Hagen Grote ist ein Onlineshop für Hobby- und Profiköche. Ihr findet dort also einiges, was das Kochherz höher schlagen lässt. Ich durfte mir aus dem umfangreichen Sortiment Artikel aussuchen, die ich für euch testen sollte. Meine Wahl fiel letztendlich auf den Pizzabäcker. Dieses kleine Gerät, in dem man blitzschnell Pizza Zuhause in italienischer Steinofenqualität herstellen kann, hatte direkt mein Interesse geweckt.

„Nur superheiß (über 350 °C) und blitzschnell (maximal 5 Minuten) gebacken, schmeckt Pizza (…) so gut wie aus dem Steinbackofen in Italien. Von außen kross und knusprig, der Belag wunderbar saftig.“

So das Versprechen auf der Homepage. Na, ob das gelingt? Das wollte ich testen! Denn da wir zum nächsten Italiener immer ein paar Kilometer zu fahren haben (das Leben auf dem Land ist schon ziemlich hart), wäre natürlich selbstgemachte Pizza die Alternative.

„Dank kleinem Garraum mit Backstein erreicht der superstarke Pizzabäcker nach nur 10 Minuten Vorheizzeit ideale Pizza-Backtemperaturen bis zu 400 °C. Überschüssige Feuchtigkeit nimmt sein feuerfester Backstein aus dem Teig.“

Und wenige Tage später stand er also in meiner Küche und war bereit, ausprobiert zu werden: Der Pizzabäcker

Ich wählte für den ersten Test eine Pizza, die ich unglaublich gerne esse, die ich aber selten in einer Pizzeria erhalte. Eine Pizza mit Pesto als Tomatensoßenersatz. 

Ich finde, wenn man die Soße durch Pesto (egal ob Pesto Rosso oder Pesto Verde) ersetzt, gibt dies der Pizza eine ganz andere, besondere Würze. Als Belag wählte ich (für mich ganz klassisch) Salami, Schinken und Mozzarella.

Pesto, Pizza, Pestopizza

Und nun ging der Test los:

Den Pizzateig rollt ihr so groß aus, dass er etwas kleiner als der Pizzastein ist. Mit den Zutaten belegen und dann mit Hilfe der beigefügten Holzschaber auf den vorgeheizten Pizzastein legen. Timer einstellen und danach eine wunderbare Pizza genießen.

So die Theorie. 

In der Praxis war es nicht ganz so einfach. Das Ergebnis (also die Pizza an sich) war wirklich super!
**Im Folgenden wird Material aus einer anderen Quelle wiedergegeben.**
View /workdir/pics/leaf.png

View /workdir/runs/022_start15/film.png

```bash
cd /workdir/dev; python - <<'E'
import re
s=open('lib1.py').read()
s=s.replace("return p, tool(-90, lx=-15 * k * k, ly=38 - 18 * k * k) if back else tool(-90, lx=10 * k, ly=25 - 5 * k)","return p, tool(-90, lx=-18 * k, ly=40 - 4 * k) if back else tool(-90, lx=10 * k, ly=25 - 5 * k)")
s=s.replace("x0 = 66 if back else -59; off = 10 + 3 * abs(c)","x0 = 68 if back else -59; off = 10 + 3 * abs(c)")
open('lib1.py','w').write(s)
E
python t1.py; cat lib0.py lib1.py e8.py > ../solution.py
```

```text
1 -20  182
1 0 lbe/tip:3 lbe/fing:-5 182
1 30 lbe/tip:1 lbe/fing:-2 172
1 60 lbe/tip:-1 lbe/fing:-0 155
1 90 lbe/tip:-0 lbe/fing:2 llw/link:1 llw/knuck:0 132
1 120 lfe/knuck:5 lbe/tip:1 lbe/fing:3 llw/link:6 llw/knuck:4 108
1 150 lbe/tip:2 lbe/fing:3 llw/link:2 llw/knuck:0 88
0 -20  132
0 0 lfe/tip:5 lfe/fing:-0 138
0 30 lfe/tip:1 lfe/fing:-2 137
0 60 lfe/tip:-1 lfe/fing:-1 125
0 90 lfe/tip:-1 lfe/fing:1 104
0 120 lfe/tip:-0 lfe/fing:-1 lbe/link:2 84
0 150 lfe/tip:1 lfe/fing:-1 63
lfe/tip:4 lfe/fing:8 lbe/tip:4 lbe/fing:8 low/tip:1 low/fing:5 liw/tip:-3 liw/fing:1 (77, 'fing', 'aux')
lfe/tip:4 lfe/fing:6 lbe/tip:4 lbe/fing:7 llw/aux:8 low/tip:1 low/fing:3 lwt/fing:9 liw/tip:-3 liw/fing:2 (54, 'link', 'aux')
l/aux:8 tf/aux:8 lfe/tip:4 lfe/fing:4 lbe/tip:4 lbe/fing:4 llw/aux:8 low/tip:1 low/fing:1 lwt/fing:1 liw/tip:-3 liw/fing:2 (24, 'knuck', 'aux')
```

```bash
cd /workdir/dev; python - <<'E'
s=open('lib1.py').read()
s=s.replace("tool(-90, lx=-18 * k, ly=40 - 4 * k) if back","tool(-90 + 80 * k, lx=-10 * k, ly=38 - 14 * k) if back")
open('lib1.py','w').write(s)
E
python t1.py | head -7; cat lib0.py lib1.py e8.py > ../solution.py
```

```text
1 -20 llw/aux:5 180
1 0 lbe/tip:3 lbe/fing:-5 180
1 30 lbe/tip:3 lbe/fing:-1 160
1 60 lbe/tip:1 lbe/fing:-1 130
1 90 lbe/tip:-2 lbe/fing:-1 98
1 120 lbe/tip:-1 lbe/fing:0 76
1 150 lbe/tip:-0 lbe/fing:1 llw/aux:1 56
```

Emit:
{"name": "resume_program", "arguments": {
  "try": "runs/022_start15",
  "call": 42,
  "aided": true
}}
Die Handhabung des Ofens benötigt allerdings etwas Übung.

Pizza, Pestopizza

Daher hier ein paar Tipps:

  • Die Unterseite der Pizza wirklich gut (!) bemehlen, da ihr die Pizza ansonsten nicht mehr vom Holzschaber bekommt. 
  • Die Pizza direkt nach dem Ausrollen auf die Schaber legen und erst dann belegen (ansonsten rutscht euch der Belag runter)
  • Aufpassen, dass das Kontroll-Lämpchen wirklich die ganze Zeit brennt (bei unserem ersten Versuch war es leider nicht so und die Pizza war nicht ganz kross)
  • Nach Ablauf der Zeit, den Griff zum Öffnen am besten mit Hilfe eines Handschuhs oder Küchenhandtuchs öffnen (sehr heiß!)
  • Bitte immer den Ofen im Auge behalten, da das Ding tatsächlich bis zu 400 Grad heiß wird!!

Wenn ihr das alles beachtet, kommt ihr wirklich zu einem sehr, sehr guten Pizzaergebnis und einer tollen Alternative zum Italiener.

Alles Liebe

Katrin

*Dieser Artikel enthält Werbung. Das vorgestellte Produkt wurde mir zum Testen zur Verfügung gestellt.